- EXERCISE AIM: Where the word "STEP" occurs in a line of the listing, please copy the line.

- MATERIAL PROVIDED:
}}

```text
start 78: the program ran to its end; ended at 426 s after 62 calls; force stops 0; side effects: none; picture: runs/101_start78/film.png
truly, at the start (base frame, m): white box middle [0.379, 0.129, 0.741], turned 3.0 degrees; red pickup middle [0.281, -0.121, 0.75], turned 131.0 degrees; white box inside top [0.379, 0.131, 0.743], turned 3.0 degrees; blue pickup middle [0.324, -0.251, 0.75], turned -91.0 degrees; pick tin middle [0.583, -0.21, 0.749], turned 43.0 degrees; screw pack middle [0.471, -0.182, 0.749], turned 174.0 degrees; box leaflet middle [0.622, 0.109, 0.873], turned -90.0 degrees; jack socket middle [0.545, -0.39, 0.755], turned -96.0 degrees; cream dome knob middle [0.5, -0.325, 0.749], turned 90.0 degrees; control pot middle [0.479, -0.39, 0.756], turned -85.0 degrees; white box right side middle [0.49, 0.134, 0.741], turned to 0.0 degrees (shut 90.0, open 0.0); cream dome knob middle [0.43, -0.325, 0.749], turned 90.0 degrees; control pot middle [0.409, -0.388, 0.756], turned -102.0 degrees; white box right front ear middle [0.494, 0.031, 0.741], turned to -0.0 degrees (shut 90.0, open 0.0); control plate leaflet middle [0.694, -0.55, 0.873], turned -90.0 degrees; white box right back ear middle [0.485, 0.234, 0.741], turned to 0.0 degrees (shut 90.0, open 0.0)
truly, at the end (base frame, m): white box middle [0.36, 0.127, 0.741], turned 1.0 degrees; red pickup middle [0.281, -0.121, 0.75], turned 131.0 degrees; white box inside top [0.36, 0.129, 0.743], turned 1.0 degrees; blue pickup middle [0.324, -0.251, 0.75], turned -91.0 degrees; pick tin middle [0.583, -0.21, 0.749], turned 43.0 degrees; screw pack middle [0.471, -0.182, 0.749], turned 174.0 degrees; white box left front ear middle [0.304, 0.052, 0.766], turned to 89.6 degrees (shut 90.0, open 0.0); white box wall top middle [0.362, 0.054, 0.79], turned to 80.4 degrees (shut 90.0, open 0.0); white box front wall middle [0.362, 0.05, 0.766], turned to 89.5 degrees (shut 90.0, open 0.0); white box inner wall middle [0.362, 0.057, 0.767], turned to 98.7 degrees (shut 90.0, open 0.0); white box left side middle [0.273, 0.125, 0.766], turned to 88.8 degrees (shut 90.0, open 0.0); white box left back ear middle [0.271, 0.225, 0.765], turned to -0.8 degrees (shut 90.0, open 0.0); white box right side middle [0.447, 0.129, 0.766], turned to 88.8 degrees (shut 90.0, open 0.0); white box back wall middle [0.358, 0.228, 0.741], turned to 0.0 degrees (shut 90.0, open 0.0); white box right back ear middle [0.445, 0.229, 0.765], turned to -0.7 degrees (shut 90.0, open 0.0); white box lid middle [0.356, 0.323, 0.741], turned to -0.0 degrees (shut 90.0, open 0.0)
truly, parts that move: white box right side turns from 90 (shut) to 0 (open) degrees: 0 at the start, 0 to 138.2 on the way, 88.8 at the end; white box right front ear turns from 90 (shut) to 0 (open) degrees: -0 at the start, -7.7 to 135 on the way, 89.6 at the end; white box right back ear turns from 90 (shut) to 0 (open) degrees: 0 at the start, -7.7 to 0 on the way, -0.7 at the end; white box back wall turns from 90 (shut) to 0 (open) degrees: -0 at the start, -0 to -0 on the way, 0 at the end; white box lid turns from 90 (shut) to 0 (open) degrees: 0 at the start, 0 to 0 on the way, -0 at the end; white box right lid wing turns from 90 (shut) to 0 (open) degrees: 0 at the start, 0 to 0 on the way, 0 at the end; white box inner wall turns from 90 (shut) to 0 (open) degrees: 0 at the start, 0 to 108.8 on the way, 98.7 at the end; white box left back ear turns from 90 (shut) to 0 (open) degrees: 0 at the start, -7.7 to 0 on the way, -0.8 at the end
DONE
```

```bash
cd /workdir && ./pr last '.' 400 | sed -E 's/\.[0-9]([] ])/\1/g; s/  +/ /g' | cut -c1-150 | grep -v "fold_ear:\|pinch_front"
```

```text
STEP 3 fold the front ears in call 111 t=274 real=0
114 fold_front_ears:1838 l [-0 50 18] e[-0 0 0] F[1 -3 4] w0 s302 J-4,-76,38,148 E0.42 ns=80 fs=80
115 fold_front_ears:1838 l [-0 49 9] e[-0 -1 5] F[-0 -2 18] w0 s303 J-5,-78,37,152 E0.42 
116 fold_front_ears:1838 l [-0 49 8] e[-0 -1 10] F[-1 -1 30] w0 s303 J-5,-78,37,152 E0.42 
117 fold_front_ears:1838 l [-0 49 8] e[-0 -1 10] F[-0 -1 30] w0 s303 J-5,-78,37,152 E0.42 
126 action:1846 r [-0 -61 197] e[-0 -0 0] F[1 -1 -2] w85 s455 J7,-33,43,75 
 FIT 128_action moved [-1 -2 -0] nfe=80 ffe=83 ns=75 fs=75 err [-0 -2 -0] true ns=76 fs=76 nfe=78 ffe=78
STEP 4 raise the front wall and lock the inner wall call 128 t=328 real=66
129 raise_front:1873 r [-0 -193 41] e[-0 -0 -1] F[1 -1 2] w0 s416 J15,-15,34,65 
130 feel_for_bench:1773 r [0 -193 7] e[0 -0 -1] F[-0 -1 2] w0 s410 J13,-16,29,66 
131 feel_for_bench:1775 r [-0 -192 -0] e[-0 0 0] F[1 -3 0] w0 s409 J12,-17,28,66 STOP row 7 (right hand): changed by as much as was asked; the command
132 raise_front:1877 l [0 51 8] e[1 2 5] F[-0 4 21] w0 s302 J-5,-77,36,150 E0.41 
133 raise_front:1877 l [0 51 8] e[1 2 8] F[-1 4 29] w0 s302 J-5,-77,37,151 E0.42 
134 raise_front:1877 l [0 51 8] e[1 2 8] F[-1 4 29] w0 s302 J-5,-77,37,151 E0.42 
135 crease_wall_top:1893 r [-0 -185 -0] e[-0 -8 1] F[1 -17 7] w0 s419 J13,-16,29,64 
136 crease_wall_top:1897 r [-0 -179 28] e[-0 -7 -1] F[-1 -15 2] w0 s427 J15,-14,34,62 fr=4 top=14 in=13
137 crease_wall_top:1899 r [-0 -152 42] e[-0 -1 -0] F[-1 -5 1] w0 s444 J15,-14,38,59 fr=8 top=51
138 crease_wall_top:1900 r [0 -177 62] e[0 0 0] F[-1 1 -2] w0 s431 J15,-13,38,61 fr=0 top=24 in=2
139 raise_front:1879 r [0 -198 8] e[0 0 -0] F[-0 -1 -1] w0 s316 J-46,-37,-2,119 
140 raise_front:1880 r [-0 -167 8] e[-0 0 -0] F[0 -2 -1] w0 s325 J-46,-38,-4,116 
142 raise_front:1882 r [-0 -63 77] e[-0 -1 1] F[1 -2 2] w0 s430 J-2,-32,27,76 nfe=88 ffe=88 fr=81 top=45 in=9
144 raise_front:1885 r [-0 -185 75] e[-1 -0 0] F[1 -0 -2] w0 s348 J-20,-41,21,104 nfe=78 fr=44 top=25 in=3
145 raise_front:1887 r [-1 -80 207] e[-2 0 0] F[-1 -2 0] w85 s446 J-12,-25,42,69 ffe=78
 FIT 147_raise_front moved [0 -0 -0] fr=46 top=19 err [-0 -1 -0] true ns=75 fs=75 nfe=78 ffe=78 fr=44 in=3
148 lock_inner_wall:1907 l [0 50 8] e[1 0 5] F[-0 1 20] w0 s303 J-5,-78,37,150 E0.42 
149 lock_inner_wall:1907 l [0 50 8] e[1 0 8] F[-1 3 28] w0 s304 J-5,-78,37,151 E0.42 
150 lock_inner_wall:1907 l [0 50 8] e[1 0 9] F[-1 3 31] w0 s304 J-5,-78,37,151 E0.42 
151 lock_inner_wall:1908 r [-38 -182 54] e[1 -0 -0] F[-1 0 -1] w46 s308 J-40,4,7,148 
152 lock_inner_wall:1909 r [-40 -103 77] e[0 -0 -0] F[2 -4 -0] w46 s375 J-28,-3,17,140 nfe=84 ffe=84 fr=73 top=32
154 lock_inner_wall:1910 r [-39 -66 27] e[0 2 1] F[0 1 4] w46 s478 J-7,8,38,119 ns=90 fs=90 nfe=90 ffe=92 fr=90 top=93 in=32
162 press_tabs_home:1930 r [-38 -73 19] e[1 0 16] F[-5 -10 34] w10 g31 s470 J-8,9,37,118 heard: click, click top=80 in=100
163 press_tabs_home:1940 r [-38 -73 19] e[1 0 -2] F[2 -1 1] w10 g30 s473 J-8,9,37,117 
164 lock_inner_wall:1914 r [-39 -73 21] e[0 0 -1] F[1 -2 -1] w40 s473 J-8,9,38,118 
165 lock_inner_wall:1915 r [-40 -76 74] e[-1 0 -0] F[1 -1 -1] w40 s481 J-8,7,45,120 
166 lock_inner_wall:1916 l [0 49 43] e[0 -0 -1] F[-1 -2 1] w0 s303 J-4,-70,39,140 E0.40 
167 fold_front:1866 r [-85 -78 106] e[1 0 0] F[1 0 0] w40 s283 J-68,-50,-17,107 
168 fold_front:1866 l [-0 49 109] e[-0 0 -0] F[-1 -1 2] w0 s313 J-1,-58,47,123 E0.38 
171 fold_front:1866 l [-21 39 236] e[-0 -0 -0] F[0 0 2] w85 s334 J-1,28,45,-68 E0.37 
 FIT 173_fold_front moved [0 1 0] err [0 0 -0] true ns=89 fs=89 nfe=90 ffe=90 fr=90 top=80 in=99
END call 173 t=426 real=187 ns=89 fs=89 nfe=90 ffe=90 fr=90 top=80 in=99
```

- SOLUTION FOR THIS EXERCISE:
STEP 3 fold the front ears in call 111 t=274 real=0
STEP 4 raise the front wall and lock the inner wall call 128 t=328 real=66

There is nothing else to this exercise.